Monday, September 2, 2013

On the Miscarriage of All Philosophical Trials in Theodicy by Immanuel Kant / Chasing Sophie

Immanuel Kant

You can read my previous post on Kant's "What Does It Mean to Orient Oneself in One's Thinking" for my quick biography on him. Continuing where I left off from last week's Chasing Sophie, I want to focus on Kant's religious life. I'm still deciding what I think about this topic, and while I haven't reached a final verdict, here's a list of the pertinent points so far-

  1. The liberal tradition claims Kant as its predecessor.
  2. Kant abhorred deception in all its forms.
  3. He explicitly stated that he was not a Deist.
  4. He said that revealed religion is necessary for man's weakness.
  5. Kant believed that a perfectly rational man would be a perfectly moral man.
The point of contention, as far as I understand it, between Kant as believer and Kant as unbeliever is his view of man's weakness. What is this weakness, and can man escape his weakness by his own efforts?

The Problem of Evil Expressed

"On the Miscarriage of All Philosophical Trials in Theodicy"

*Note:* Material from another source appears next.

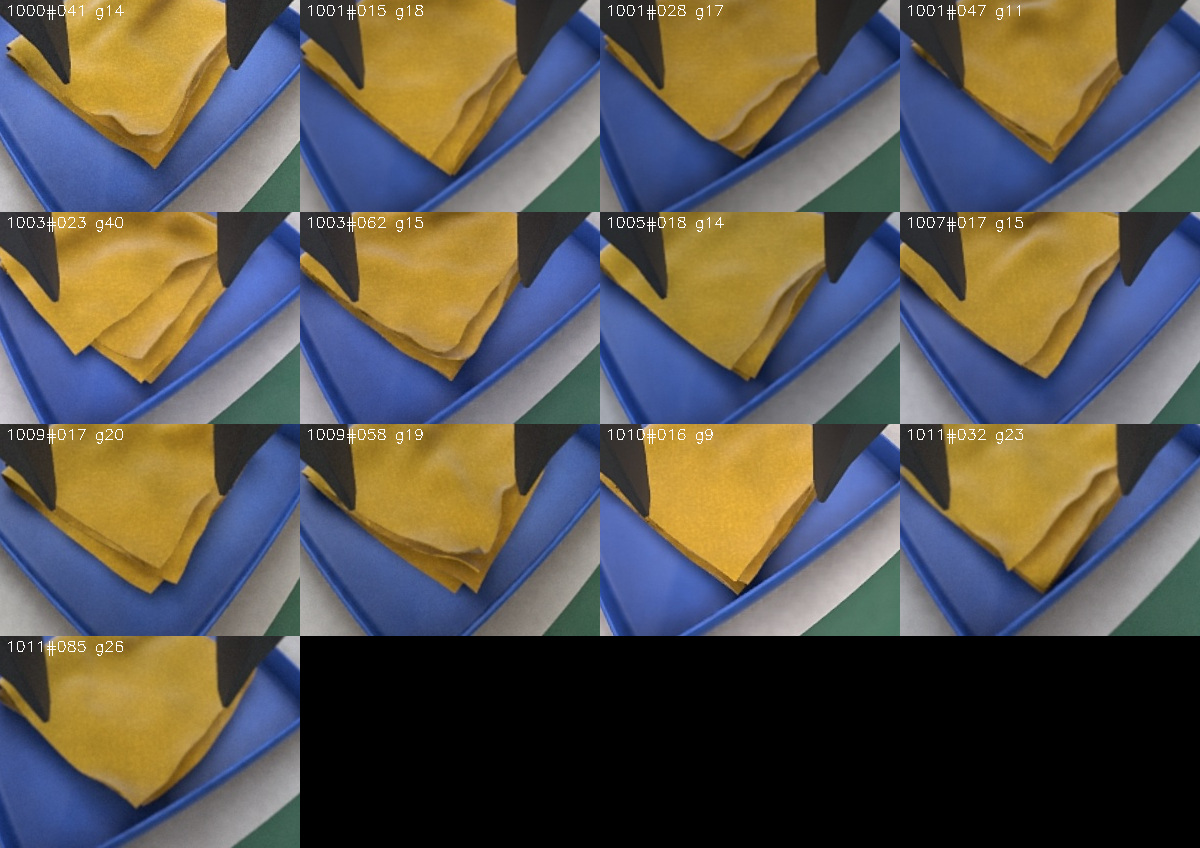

I'm not going to completely summarize today's essay, but I do want to highlight a couple of main points. In this essay with the long title, Kant attacks all attempts to rationalize against the problem of evil. Kant starts off by saying that the presence of evil in the world violates three specific attributes of an omnipotent God.
  1. God's holiness
  2. God's goodness
  3. God's justice
Of course, while Kant doesn't say these are God's only attributes or his most important, the fact that Kant didn't mention God's love in the context of the problem of evil is certainly worthy of note. After all, he based ethics solely in duty.

Kant proceeds from there to discredit (or, he attempts to discredit) arguments that vindicate the wisdom of God. Most of the time, Kant relies on the limitations he places on reason in his Critique of Pure Reason to argue that these defenses go beyond their proper bounds.

Kant's most instructive refutation was given about this argument- The divine wisdom cannot be understood by man's reason because it's higher. Kant said that this was basically correct, because man cannot understand supersensible things. Kant says that this is not a vindication. For Kant, we can't vindicate God; we need to recognize that reason cannot answer this question.

While Kant's discussion of the problem of evil has been very influential, I found his last remarks on conscience to be the most interesting of the essay. He argues that man is good as long as he keeps himself from any form of deception, especially self-deception. Kant applied this to following our conscience. As long as someone acts according to their conscience, they are basically good people. While this touches on the discussion of man's weakness in many respects, I don't believe it decisively answers the question because Kant talks about man having a "propensity" to deception. Clearly, Kant believed that some people, if not all, have an overwhelming character flaw that leads to self-deception. However, Kant does not mention if that applies to all people or if someone can be saved from this. From his language, I would guess that he does not apply this "weakness" to all people, but I don't find this conclusive.

Acknowledgments

I'm indebted both to Religion and Rational Theology from Cambridge Press and Kant and the New Philosophy of Religion.